Even with the lukewarm reception investors just paid to Shopify’s (TSX:SHOP, NYSE:SHOP) first quarter 2018 financials, the e-commerce company has plenty of runway for revenue growth going forward, says Nikhil Thadani, analyst for Mackie Research Capital, who on Wednesday maintained his “Buy” recommendation and $170.00 target price (all figures in US dollars unless noted otherwise).
Yesterday, Shopify announced its first quarter 2018 financial results, producing revenues of $214.3 million, a 68 per cent uptick from the same period a year earlier and beating the consensus estimate of $202 million.

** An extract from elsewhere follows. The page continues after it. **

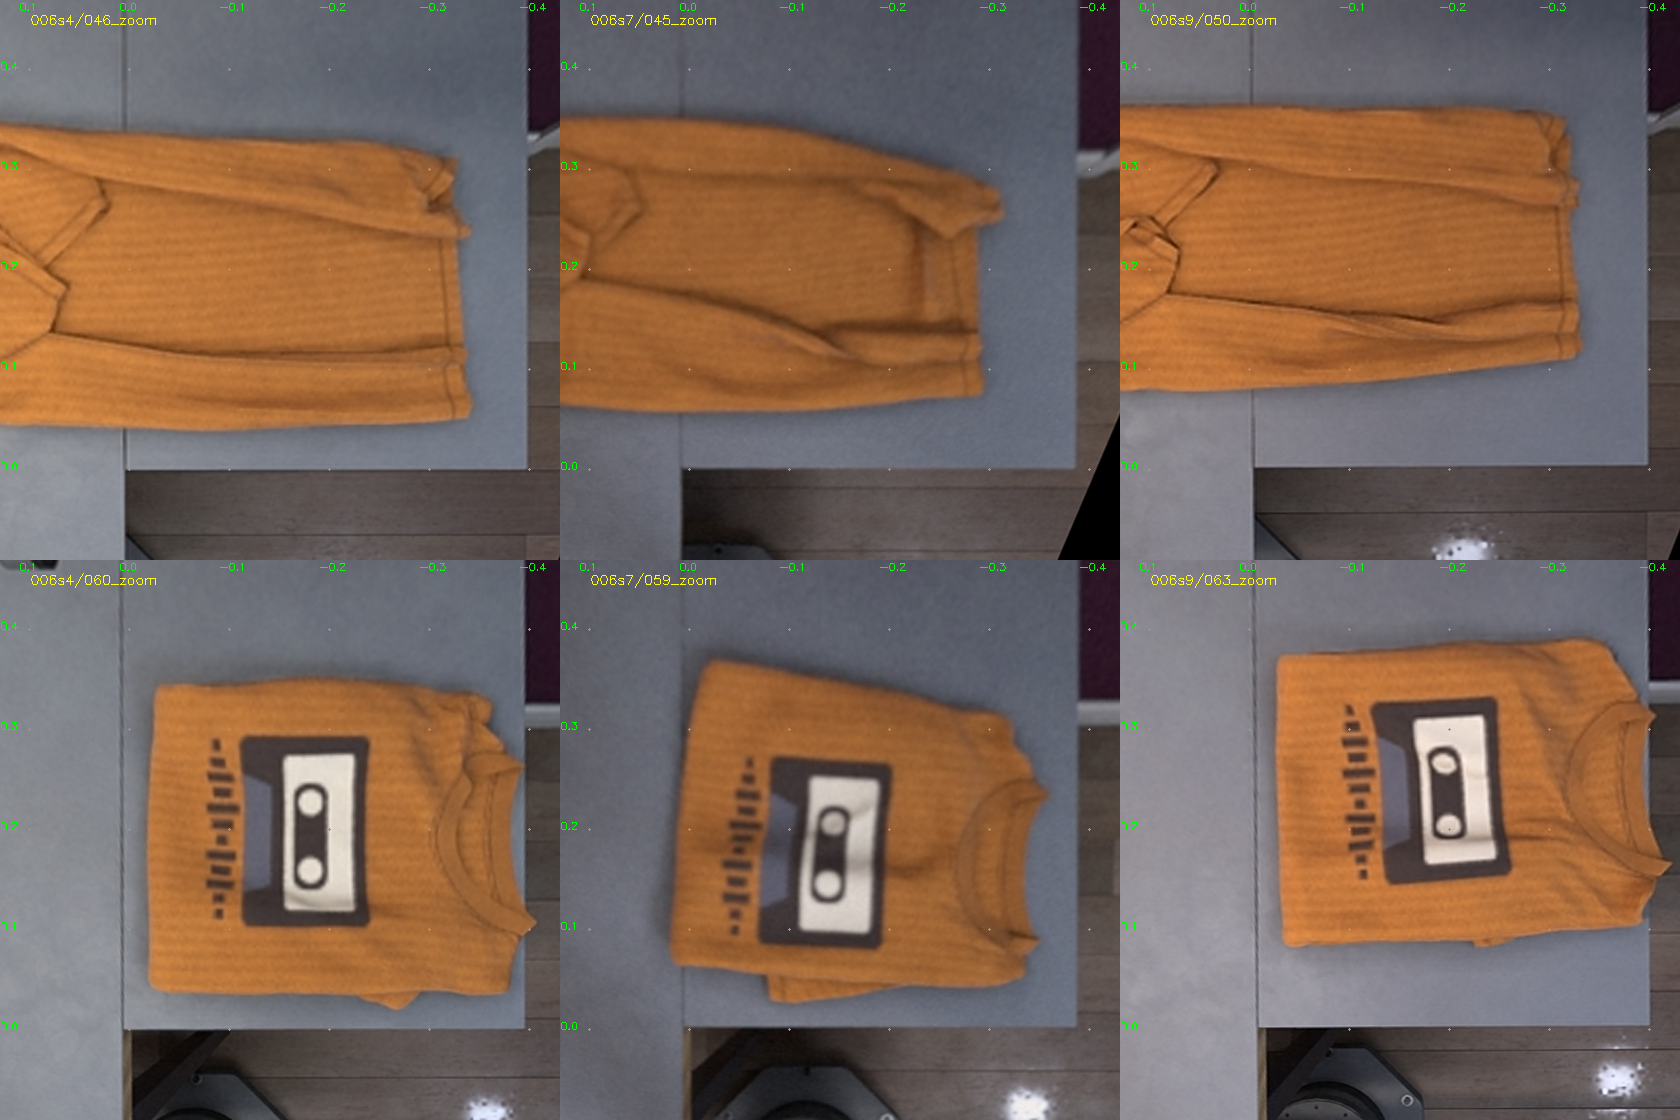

Nevertheless, the company’s projected revenue growth for 2018 of 50 per cent comes in lower than last year’s growth (73 per cent) and 2016’s (90 per cent).
Thadani says that with SHOP falling in share price yesterday, investors were likely hoping for higher guidance from the company, although he is not particularly concerned about the market’s reaction.
“We are not perturbed by noise in the stock price,” he writes. “That said, we have previously indicated that market risk is perhaps more relevant than execution risk to the stock’s trajectory. SHOP trades at ~9x 2019 Sales (in effect, lower, given the company’s history of revenue outperformance) vs. high growth SaaS names at ~8x.”
Thadani argues that with new products and geographic expansion on its mind, Shopify not only has ample room for growth but has a marked head start on other e-commerce players looking to get into the space.
“We do not expect the company’s philosophy of prudently managing investor expectations to change materially,” he says. “In other words, we suspect 2018 revenue could surprise to the upside. We model improving EBITDA and Adj. EPS in 2018 & 2019 given the operating leverage demonstration in Q1 despite a ~$3 million FX headwind to operating income. In addition, the balance sheet with ~$1.6 billion in cash and marketable securities (no debt) could provide optionality.”
The analyst’s $170.00 target price stems from a ~12x C2018 EV/Sales valuation and represents a 33.1 per cent return at the time of publication.